Al incluirse como objetivo de la Defensa “Garantizar el Estado de Derecho, su orden constitucional y la forma democrática de gobierno”, cualquier actividad opositora podría caer bajo estos conceptos y ser reprimida con el Ejército. La Ley de Seguridad, por su parte, considera amenazas, entre otras, “cualquier acto ilegal que atente contra la existencia del Estado nicaragüense y sus instituciones” y “los actos tendientes a consumar genocidio, espionaje, sabotaje, rebelión, traición a la patria, en contra del Estado y la nación nicaragüense”. Bajo el término de “actos tendientes a” o “que atente contra”, cualquier actividad de oposición podrá ser calificada de amenaza a la seguridad nacional. Por último, la asignación al Ejército de nuevas funciones no contempladas en el Código Militar, como “luchar de forma permanente contra cualquier tipo de manifestación de actividades terroristas tipificadas por ley”, remata el cuadro altamente riesgoso de leyes y actividades antiterroristas con el inconfesado propósito de reprimir a los antagonistas políticos.
Las leyes no sólo están plagadas de conceptos vagos, imprecisos y ambiguos, como el de “intereses supremos nacionales” y “objetivos estratégicos nacionales”, que pueden ser utilizados para militarizar bajo cualquier pretexto la sociedad y el Estado, sino que resucitan la vieja Doctrina de Seguridad Nacional, practicada durante la Guerra Fría por los gorilas militares latinoamericanos.

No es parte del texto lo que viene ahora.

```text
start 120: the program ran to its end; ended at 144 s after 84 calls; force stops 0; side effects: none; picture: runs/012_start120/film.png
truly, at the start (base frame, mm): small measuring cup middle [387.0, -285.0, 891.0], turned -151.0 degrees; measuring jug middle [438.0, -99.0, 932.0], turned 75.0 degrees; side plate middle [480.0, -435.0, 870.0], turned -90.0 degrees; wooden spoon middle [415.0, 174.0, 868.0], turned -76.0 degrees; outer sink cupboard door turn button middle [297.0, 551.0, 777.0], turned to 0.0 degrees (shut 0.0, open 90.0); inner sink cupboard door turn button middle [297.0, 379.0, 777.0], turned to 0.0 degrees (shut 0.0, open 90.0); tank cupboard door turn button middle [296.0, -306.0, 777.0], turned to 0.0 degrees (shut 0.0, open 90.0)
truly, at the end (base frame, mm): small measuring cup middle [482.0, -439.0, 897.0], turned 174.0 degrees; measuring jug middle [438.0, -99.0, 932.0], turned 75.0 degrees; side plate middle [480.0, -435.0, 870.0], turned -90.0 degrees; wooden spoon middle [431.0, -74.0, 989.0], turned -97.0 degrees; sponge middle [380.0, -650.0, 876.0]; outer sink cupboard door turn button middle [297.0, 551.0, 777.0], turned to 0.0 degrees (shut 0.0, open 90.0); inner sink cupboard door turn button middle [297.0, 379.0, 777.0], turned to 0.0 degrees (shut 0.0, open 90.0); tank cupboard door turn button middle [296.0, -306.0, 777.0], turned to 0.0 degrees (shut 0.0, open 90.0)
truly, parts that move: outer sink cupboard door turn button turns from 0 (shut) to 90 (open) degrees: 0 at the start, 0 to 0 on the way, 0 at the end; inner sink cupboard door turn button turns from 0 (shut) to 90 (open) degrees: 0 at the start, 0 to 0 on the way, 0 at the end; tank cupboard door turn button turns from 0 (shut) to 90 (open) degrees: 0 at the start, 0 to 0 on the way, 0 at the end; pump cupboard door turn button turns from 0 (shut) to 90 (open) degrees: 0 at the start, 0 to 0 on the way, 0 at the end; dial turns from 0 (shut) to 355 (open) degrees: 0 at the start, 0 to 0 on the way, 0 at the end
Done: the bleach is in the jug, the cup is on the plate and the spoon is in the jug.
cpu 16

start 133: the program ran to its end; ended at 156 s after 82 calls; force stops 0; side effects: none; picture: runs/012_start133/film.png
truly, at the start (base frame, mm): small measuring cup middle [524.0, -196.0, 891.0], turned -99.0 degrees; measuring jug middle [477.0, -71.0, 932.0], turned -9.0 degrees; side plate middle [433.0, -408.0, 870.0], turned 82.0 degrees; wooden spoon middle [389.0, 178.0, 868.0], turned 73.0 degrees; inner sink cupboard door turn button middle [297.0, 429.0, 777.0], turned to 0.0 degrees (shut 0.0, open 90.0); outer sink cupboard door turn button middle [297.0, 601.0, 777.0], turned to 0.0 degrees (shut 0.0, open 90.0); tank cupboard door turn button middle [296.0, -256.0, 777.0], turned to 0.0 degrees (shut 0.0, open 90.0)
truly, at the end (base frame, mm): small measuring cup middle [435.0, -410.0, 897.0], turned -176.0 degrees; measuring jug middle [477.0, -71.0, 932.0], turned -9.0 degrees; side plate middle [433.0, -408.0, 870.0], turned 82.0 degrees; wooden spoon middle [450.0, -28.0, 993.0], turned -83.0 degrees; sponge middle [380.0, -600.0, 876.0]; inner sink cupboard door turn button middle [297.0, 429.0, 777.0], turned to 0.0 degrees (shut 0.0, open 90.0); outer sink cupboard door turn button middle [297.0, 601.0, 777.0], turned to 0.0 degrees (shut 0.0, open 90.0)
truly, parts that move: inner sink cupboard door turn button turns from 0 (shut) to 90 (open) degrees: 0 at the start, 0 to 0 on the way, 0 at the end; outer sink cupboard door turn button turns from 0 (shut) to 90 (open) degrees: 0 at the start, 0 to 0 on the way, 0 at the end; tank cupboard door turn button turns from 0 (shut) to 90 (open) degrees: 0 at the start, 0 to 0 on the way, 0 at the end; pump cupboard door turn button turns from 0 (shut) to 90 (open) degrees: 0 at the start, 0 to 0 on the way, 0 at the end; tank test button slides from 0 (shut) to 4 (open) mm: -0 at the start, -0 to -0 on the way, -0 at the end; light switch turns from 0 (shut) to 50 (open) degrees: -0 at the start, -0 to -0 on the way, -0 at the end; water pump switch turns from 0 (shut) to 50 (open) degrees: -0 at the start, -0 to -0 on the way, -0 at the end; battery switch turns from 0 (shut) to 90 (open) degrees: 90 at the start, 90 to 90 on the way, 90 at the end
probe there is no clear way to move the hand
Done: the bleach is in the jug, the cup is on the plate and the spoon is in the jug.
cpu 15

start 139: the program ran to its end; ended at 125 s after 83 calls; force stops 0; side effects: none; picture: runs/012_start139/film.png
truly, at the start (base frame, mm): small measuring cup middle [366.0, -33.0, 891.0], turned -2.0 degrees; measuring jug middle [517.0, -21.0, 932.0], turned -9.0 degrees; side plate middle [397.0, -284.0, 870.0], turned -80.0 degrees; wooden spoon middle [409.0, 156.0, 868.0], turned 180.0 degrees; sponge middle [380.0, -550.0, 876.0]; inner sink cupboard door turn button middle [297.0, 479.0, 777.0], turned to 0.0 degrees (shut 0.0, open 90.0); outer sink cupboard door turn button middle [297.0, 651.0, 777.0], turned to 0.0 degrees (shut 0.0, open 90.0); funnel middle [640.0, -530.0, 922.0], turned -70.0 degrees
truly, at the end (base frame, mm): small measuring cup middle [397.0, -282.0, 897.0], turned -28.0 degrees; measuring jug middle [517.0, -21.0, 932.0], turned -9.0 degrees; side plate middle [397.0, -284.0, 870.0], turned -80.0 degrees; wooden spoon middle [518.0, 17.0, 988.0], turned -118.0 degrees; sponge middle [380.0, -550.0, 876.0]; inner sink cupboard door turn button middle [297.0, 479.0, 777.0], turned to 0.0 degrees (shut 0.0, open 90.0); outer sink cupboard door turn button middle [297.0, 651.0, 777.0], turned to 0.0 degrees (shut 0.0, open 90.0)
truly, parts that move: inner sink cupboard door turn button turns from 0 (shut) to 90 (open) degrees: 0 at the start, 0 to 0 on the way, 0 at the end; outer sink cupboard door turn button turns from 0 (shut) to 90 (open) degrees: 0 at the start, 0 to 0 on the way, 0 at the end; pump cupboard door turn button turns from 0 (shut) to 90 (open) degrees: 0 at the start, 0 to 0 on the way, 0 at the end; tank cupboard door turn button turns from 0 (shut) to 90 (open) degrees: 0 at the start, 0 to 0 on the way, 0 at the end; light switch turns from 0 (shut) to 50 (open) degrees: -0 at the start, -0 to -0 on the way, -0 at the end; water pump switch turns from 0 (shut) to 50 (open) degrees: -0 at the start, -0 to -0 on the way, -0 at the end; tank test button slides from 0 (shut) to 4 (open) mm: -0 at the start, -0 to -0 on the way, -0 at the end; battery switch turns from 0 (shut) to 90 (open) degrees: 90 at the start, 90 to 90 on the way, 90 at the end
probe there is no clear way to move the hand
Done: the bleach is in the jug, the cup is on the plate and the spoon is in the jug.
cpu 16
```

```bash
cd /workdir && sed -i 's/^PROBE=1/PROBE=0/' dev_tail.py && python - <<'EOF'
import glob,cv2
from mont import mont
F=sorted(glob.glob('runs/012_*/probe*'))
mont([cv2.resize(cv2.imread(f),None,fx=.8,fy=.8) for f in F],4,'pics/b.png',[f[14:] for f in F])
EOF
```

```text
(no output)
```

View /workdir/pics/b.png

A la ausencia de controles parlamentarios y judiciales serios se une, finalmente, la discrecionalidad dejada al presidente Ortega para su reglamentación.
El Ejército, que deliberó y tomó partido por estas leyes, debe estar claro de que no es ampliando e inventando nuevas funciones ni mucho menos sirviendo de cancerbero del orteguismo como va a resolver su crisis existencial, sino dialogando y buscando el consenso nacional que necesitan este tipo de leyes, con la disposición necesaria para aceptar las transformaciones que hagan del cuerpo armado una institución transparente y útil, congruente con las posibilidades y necesidades de la nación.
Las fuerzas políticas que negociaron y aprobaron estas leyes, desvergonzadamente presentadas como un “gran triunfo” contra Ortega, a un precio que pronto conoceremos, serán las responsables del uso y abuso que se haga de ellas, en la seguridad de que tarde o temprano, como sucede con los serviles y aduladores de tiranos, serán las primeras víctimas de sus propios halagos.
El autor es jurista y catedrático universitario.